Türk Edebiyatında mektupla yazılan ilk eser, 1870 yılında Ahmet Mithat Efendi tarafından kaleme alınan “Felsefe-i Zenan” isimli romandır. Ahmet Mithat Efendi’nin yazar olması için desteklediği Fatma Aliye Hanım, beş kadının mektuplaşmasını ele aldığı 1898 yılında basılan romanı “Levayih-i Hayat”da mektuplardan oluşmuştur.
Halide Edip Adıvar’ın tanınmış romanı “Handan”, kadın psikolojisini ele alan ilk roman özelliğini taşımaktadır.

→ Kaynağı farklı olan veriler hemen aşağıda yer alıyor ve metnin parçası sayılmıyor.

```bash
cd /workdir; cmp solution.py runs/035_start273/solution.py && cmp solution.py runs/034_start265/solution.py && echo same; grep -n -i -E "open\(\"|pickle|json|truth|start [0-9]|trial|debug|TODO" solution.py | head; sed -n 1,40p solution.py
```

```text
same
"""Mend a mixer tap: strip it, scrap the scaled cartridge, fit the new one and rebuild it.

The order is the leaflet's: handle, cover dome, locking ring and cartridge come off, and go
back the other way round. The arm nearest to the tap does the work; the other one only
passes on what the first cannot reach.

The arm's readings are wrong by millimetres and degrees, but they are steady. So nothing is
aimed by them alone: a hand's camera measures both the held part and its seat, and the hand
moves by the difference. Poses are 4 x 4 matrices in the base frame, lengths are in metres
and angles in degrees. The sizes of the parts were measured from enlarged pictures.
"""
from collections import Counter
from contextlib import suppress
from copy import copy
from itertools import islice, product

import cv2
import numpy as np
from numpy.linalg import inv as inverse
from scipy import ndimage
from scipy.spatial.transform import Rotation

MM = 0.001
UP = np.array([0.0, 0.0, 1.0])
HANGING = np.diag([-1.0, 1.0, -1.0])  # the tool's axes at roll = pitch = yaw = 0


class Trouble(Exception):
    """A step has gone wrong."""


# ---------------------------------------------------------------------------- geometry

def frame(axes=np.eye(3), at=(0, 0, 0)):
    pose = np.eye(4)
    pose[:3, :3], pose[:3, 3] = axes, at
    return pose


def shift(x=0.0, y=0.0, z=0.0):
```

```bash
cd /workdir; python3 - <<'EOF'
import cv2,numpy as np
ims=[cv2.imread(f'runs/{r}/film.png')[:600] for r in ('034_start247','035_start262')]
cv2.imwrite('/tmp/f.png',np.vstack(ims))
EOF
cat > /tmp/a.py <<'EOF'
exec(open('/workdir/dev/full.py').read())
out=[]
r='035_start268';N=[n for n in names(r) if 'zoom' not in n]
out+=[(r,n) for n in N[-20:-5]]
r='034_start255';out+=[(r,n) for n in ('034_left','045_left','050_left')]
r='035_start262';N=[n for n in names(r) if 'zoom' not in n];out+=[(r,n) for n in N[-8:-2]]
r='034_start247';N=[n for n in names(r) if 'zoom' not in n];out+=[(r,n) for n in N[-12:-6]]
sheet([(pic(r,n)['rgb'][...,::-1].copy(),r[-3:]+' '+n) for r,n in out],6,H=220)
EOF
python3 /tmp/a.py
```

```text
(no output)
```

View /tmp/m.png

Roman ana karakterlerin birbirlerine yazdıkları mektuplarla oluşturulan bir eserdir.
Hüseyin Rahmi Gürpınar da “Sevda Peşinde” romanıyla bu kervana katılmıştır. Yine Hüseyin Rahmi “Mutallaka” romanını mektuplardan oluşturmuştur. Aynı zamanda “Mutallaka” yazarın mektup biçiminde yazdığı ilk romanıdır.
Reşat Nuri Güntekin’in “Bir Kadın Düşmanı” mektup türünde yazdığı tek romanıdır. Roman kahramanı Sara soylu ve güzel bir kadındır. Diğer kahramanı ise kadın düşmanı olan Ziya’dır.
Oya Baydar’ın “Kedi Mektupları” ülkesini terketmek zorunda kalan kedilerin öykülerini mektuplarla anlatır. Ülkesini terk ederek Almanya’ya giden; Nina, Yoldaş, Arthur ve Gece adlı kediler mektuplar yazarak karşılaştıkları zorlukları anlatırlar.
Dünya Edebiyatı’nda da mektupla yazılan eserlere rastlanmaktadır. Montesquieu’nun 1721 yılında yazdığı “İran Mektupları”çok önemli bir eserdir. Bu eser için Voltaire şöyle diyor : “Acaba, dünyada İran Mektupları’ndan daha kuvvetli şey var mıdır? Acaba hükümeti ve dini daha ziyade ihtimamla ele alan, daha mükemmel bir eser yazılmış mıdır?”
Aklımda kalan yabancı eserleri, yazılış tarihleri ile isim isim vereceğim. Tek tek ele almaya kalkarsam, yazının sınırlarını aşarım.
Honore de Balzac’ın “İki Yeni Gelinin Anıları”(1842), Goethe’nin “Genç Werther’in Acıları” (1774),Samuel Richardson’un “Clarissa” (1748), Henry de Montherlant’ın “Genç Kızlar” (1936), Fyodor Dostoyevski’nin “İnsancıklar” (1846) , Pierre Choderlos de Laclos’un “Tehlikeli İlişkiler” (1782) romanları da mektup biçiminde yazılan ve okuyucusunu etkileyen romanlardır.
Sevgili arkadaşım, değerli şair ve çevirmen A. Kadir Paksoy’un büyük emek vererek Jean-Jacques Rousseau’dan çevirdiği, bu sene yayımlanan “Julie ya da Yeni Heloise” romanı da mektup biçiminde yazılan bir eserdir. Paksoy, romanın arka kapağına alınan yazısında bu eser için “Aşk ile insanlık dersi” diyor.
Mektupsuz ve kitapsız kalmamanız dileğiyle iyi okumalar diliyorum.